Hateful NY Times: Florida, Texas Bills Show GOP Has Embraced 'Lies'

May 7th, 2021 3:58 PM

The New York Times continues to vituperatively attack Republican efforts to keep the voting process secure. Recent moves by GOP-led legislatures in Florida and Texas caused the latest meltdown in Friday’s edition: “Texas G.O.P. Pushes to Join Florida in Limiting Ballot Access.” The text box: “A sign of how much a party has embraced Trump’s election lies.”

Reporters Nick Corasaniti and Reid Epstein exaggerated:

Hours after Florida installed a rash of new voting restrictions, the Republican-led Legislature in Texas pressed ahead on Thursday with its own far-reaching bill that would make it one of the most difficult states in the nation in which to cast a ballot.

The Texas bill would, among other restrictions, greatly empower partisan poll watchers, prohibit election officials from mailing out absentee ballot applications and impose strict punishments for those who provide assistance outside the lines of what is permissible.

The paper did its best to portray the reasonable measures as frightening.

After the early-morning vote, Sarah Labowitz, policy and advocacy director of the A.C.L.U. of Texas, said in a statement, “Under cover of darkness, the Texas House just passed one of the worst anti-voting bills in the country.” She added, “Texans deserve better than to wake up and find out that lawmakers jammed through a law that will make participating in our democracy harder and scarier.”

Florida and Texas are critical Republican-led battleground states with booming populations and 70 Electoral College votes between them. The new measures the legislatures are putting in place represent the apex of the current Republican effort to roll back access to voting across the country following the loss of the White House amid historic turnout in the 2020 election.

The Times tried hard to hook the Florida and Texas moves to Trump’s election-win fantasies:

Republicans have pressed forward with these bills over the protests of countless Democrats, civil rights groups, faith leaders, voting rights groups and multinational corporations, displaying an increasing no-apologies aggressiveness in rolling back access to voting.

The efforts come as Republicans in Washington are seeking to oust Representative Liz Cheney from her leadership position in the House Republican caucus for her continued rejection of former President Donald J. Trump’s lies about the 2020 election, and as Republicans at a party convention in Utah booed Senator Mitt Romney for his criticism of the former president.

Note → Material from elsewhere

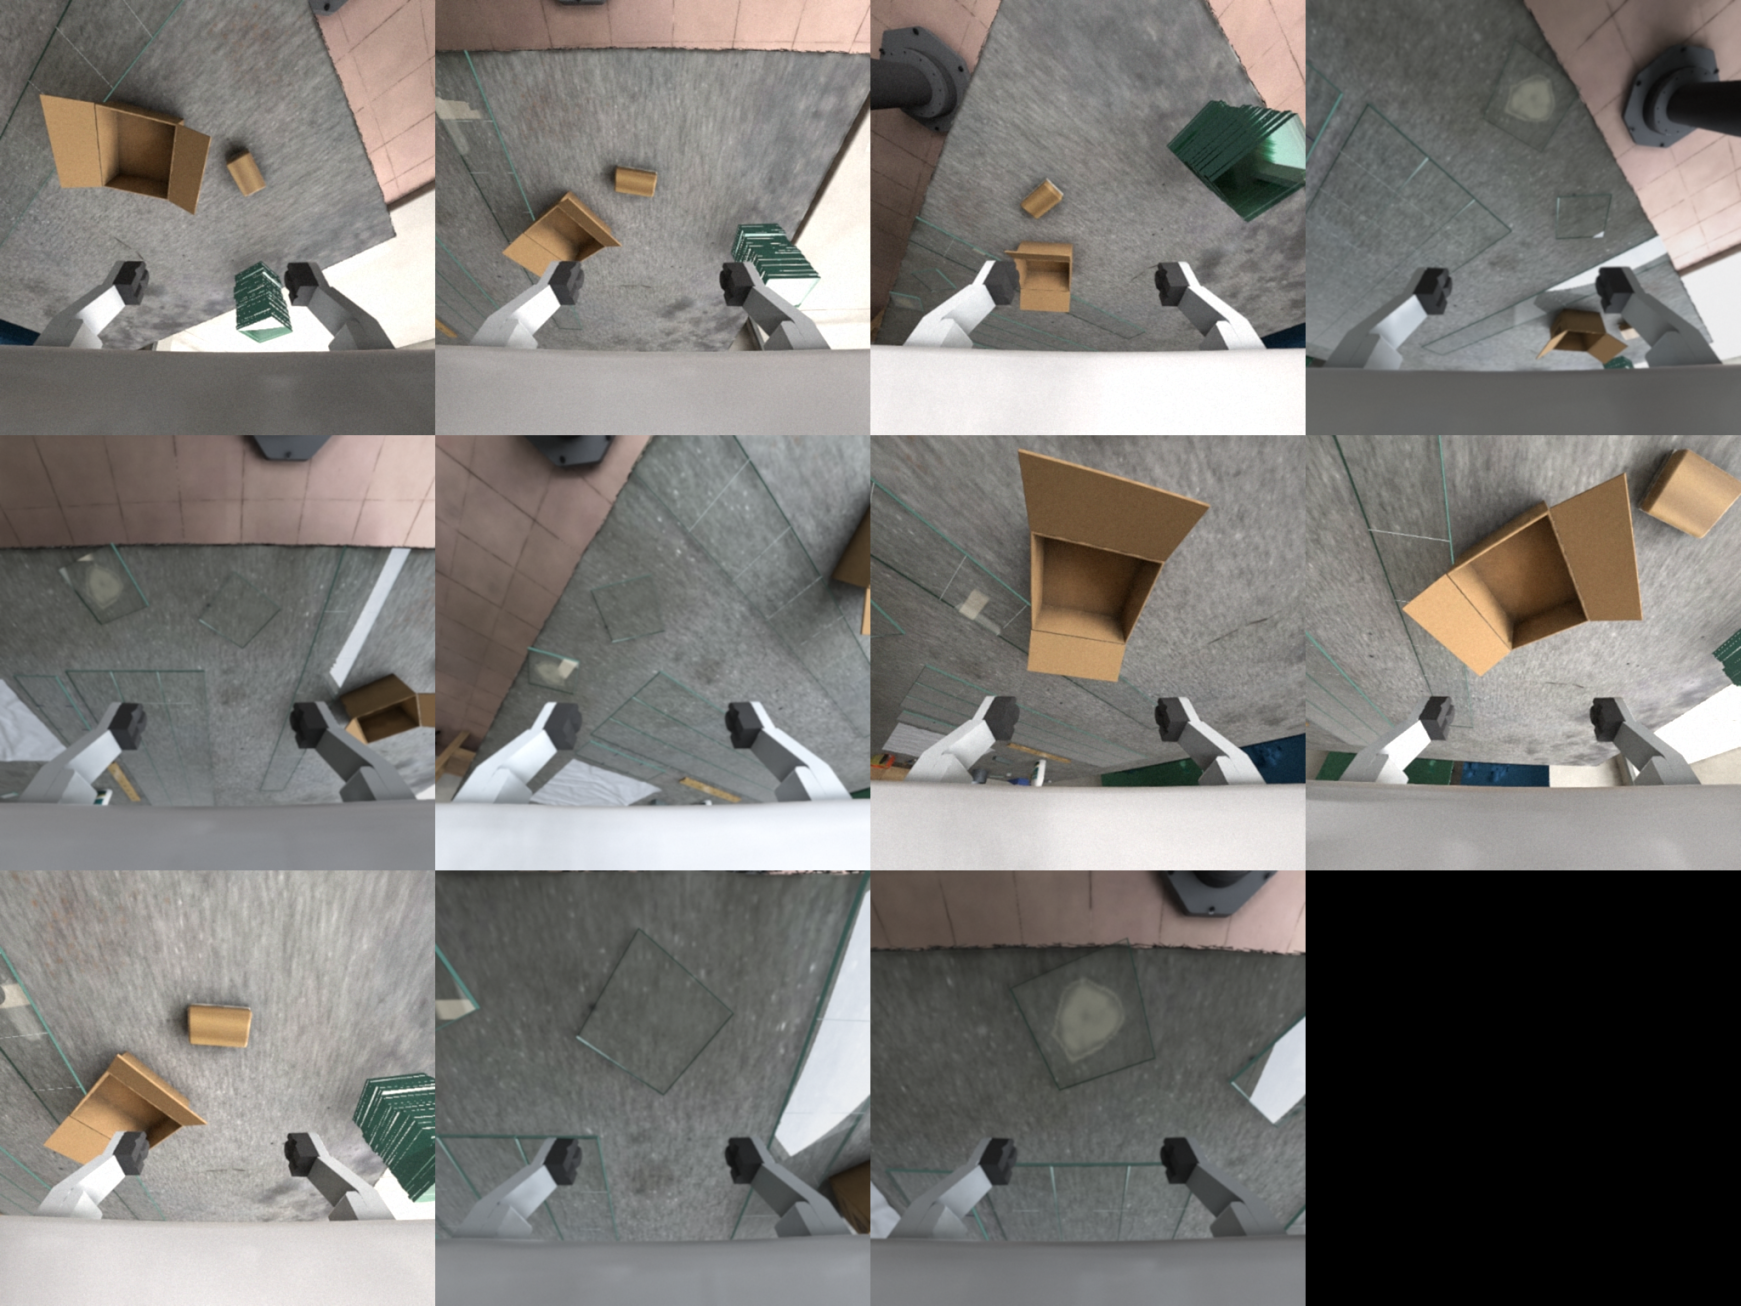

The tone lurched into left-wing feverishness about the “Big Lie” proffered by Trump.

Together, the Republican actions reflect how deeply the party has embraced the so-called Big Lie espoused by Mr. Trump through his claims that the 2020 election was stolen.

Democrats, gerrymandered into statehouse minorities and having drastically underperformed expectations in recent state legislative elections, have few options for resisting the Republican efforts to make voting harder.

In Georgia and Texas, progressive groups applied pressure on local businesses to speak out against the voting measures. But Republican legislators have been conditioned during the Trump era to pay less attention to their traditional benefactors in chambers of commerce and more attention to the party’s grass roots, who are aligned with the former president and adhere to his lies about the 2020 election.

Meanwhile, Corasaniti and Epstein let Democrats push the partisan “voter rights” bill in Congress, which has passed the House and is waiting in the Senate. Among other things, it would automatically register 16-year-olds to vote, end voter ID requirements, and give felons who’ve served their sentence the right to vote. The Times dropped the scare tactics:

Democrats argued on Thursday that the Republican crackdowns on voting in Florida and Texas had made it more urgent for the Senate to pass the For the People Act, which would radically reshape the way elections are run, make far-reaching changes to campaign finance laws and redistricting and mitigate the new state laws.